L'amygdale est un noyau nerveux complexe impliqué dans l'évaluation émotionnelle des stimulus sensoriels. Mais l'odorat l'active directement, et de façon non-consciente, alors que les autres sens passent d'abord par une étape de représentation consciente (par exemple au niveau du cortex occipital pour la vision). L'amygdale, reliée à de multiples zones du cerveau, fonctionne comme un système d'alerte qui active, suivant la valence des émotions, le système du plaisir et de la récompense, ou bien les systèmes de fuite ou de lutte.

L'hippocampe doit son nom à sa forme ressemblant au gracieux petit cheval des mers. Il joue un rôle dans l'enregistrement et le rappel des souvenirs conscients car il est connecté à toutes les zones du cortex cérébral. C'est pourquoi, dans le fameux épisode de la madeleine dans "A la recherche du temps perdu" de Marcel Proust, l'indice olfactif du biscuit trempé dans le thé agit comme le déclencheur de la reconstitution d'un épisode de la vie du narrateur, qui mobilise des représentations stockées dans des parties très diverses du cerveau : l'image de la tante Léonie, l'heure de la sortie de la messe, le plaisir de cet instant. Comme il s'agit d'un souvenir ancien, sa reconstruction prend tu temps mais l'émotion qu'il portait a précédé sa conscience.

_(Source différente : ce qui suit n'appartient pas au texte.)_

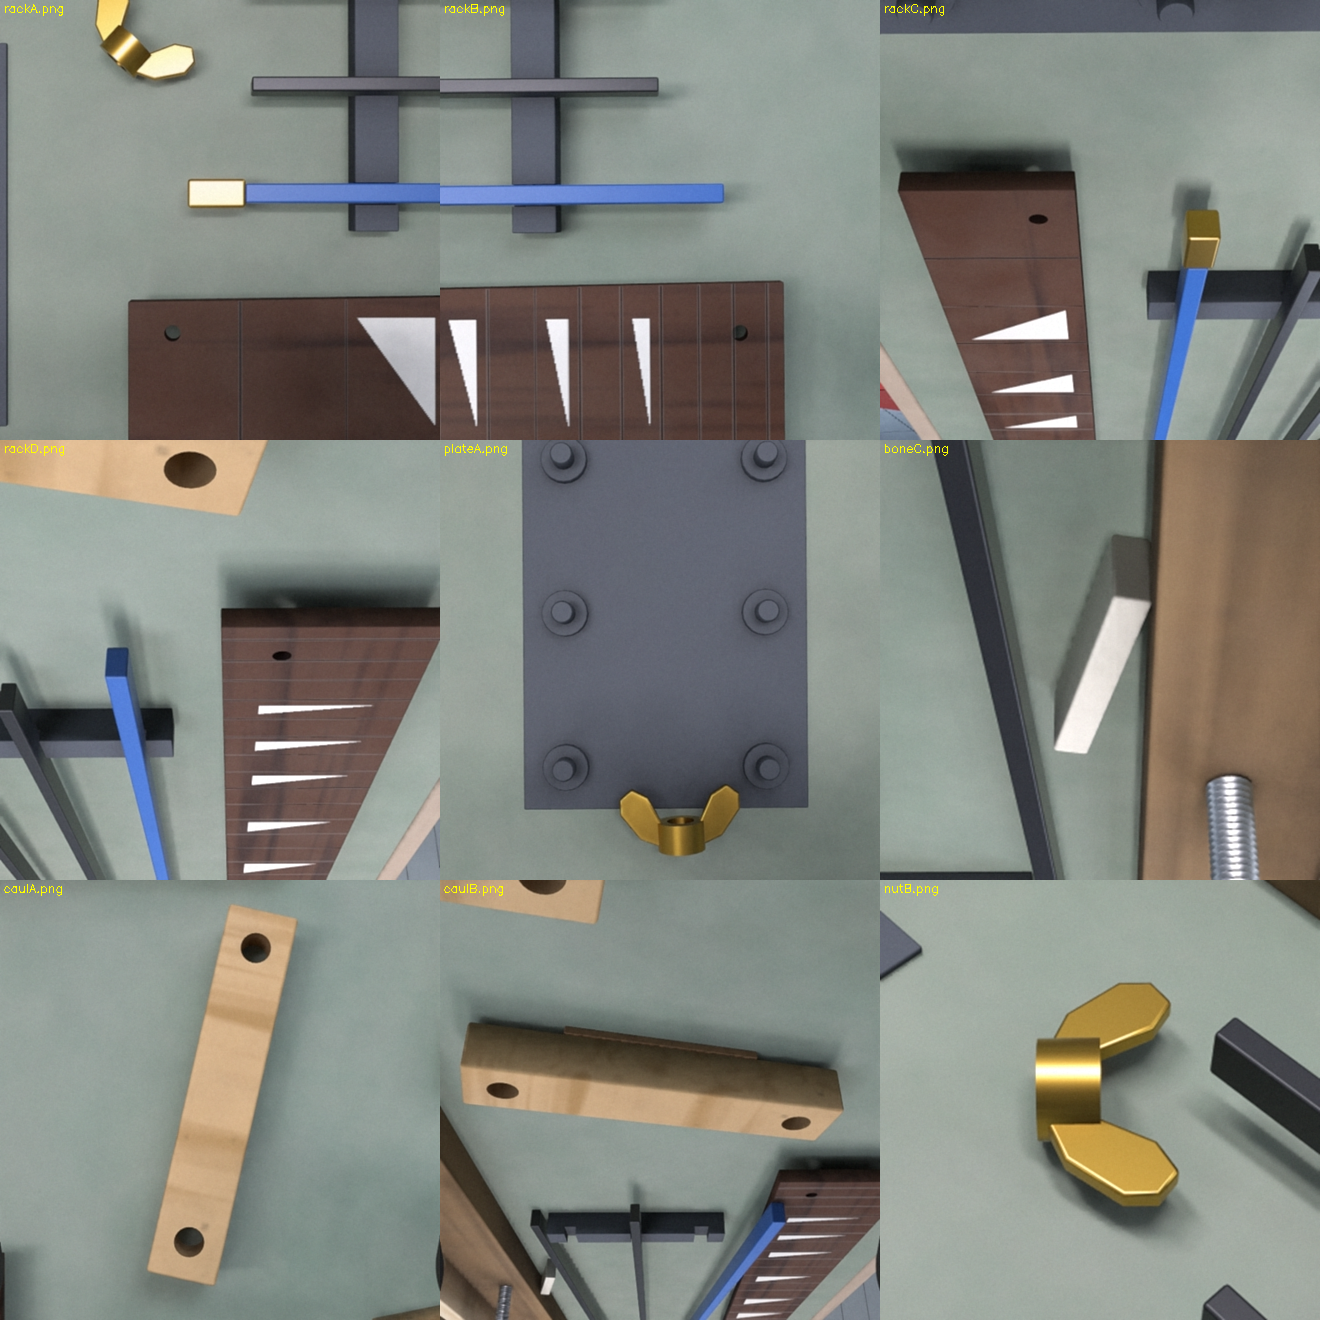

Enfin, l'image olfactive émerge à la conscience lors d'une étape supplémentaire, au niveau du cortex orbitofrontal. Cette zone de matière grise supporte l'intégration des multiples facettes du message sensoriel : non seulement sa qualité mais aussi ses dimensions personnelles et esthétiques. Ce cortex est plus épais chez les parfumeurs, qui sont comme les "athlètes" de l'olfaction. Cependant, il fonctionne très bien chez les profanes : même si l'on n'identifie pas l'odorant, on peut parler de ce que l'on ressent.

Parce qu'on provoque des phénomènes fugaces, pour bien déguster une fragrance, il convient de se mettre dans une ambiance propice et dans un état réceptif. Le message olfactif est évanescent et peu habituel. Pour mieux l'apprécier il faut fermer les yeux, ce qui libère déjà une bonne partie du cerveau. Il faut humer par petites touches pour ne pas saturer les récepteurs de notre nez. Il faut enfin laisser venir la première idée, la première image, le premier mot ou la première émotion, aussi saugrenus soient-ils, car ils se sont infiltrés à travers notre vigilante conscience, pour une fois prise en défaut, nous révélant à nous-mêmes. L'important n'est pas de reconnaître le parfum mais de laisser émerger ces vapeurs du passé.

Comme chacun d'entre nous possède sa propre histoire à l'égard des senteurs, une même composition peut avoir des effets variés. Mais l'ouverture, la disponibilité, pour une nouvelle expérience autorise de nouvelles associations qui permettent d'accueillir une proposition comme celle d'Elauments et d'en tirer le meilleur bénéfice.